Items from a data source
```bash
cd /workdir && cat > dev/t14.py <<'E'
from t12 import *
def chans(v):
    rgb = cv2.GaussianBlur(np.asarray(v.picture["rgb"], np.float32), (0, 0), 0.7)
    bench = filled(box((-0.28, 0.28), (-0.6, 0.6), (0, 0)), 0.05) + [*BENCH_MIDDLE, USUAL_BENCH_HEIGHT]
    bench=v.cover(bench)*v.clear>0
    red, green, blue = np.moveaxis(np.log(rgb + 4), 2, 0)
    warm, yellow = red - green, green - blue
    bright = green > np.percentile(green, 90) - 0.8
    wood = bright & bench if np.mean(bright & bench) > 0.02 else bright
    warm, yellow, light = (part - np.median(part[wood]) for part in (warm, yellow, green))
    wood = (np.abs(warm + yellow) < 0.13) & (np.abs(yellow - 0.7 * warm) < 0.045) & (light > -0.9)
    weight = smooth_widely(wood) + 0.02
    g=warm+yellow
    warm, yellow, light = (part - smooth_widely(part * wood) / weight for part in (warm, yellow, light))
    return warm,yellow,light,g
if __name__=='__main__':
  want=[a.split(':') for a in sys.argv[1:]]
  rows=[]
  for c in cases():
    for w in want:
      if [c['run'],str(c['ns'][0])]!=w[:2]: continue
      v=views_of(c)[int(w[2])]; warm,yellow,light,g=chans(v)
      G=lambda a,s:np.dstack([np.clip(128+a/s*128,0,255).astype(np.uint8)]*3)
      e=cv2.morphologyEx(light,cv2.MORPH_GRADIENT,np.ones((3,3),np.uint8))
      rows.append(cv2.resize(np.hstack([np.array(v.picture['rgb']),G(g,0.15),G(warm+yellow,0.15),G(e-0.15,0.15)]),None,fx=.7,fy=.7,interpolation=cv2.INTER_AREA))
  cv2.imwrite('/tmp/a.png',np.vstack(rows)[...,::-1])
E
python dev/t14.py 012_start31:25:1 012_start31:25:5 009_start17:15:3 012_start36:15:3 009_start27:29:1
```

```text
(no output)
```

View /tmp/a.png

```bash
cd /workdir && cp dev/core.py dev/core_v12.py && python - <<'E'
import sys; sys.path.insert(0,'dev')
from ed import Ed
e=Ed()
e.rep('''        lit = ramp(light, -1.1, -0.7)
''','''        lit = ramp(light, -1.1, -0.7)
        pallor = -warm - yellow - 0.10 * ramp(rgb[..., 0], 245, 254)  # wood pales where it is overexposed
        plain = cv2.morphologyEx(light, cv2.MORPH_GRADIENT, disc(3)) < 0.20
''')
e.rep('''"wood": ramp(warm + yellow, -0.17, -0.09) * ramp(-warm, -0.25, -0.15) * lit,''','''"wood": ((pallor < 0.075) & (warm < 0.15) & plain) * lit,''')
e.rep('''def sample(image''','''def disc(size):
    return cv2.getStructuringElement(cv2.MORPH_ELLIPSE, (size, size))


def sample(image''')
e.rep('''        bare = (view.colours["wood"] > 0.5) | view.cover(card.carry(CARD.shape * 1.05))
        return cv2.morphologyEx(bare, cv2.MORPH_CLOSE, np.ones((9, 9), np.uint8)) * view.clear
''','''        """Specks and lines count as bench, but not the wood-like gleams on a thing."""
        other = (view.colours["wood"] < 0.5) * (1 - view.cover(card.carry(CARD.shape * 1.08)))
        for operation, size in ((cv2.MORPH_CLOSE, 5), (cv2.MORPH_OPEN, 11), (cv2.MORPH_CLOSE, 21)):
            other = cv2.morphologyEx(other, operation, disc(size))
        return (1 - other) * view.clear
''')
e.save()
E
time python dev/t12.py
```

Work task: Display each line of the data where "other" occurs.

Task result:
        other = (view.colours["wood"] < 0.5) * (1 - view.cover(card.carry(CARD.shape * 1.08)))
            other = cv2.morphologyEx(other, operation, disc(size))
        return (1 - other) * view.clear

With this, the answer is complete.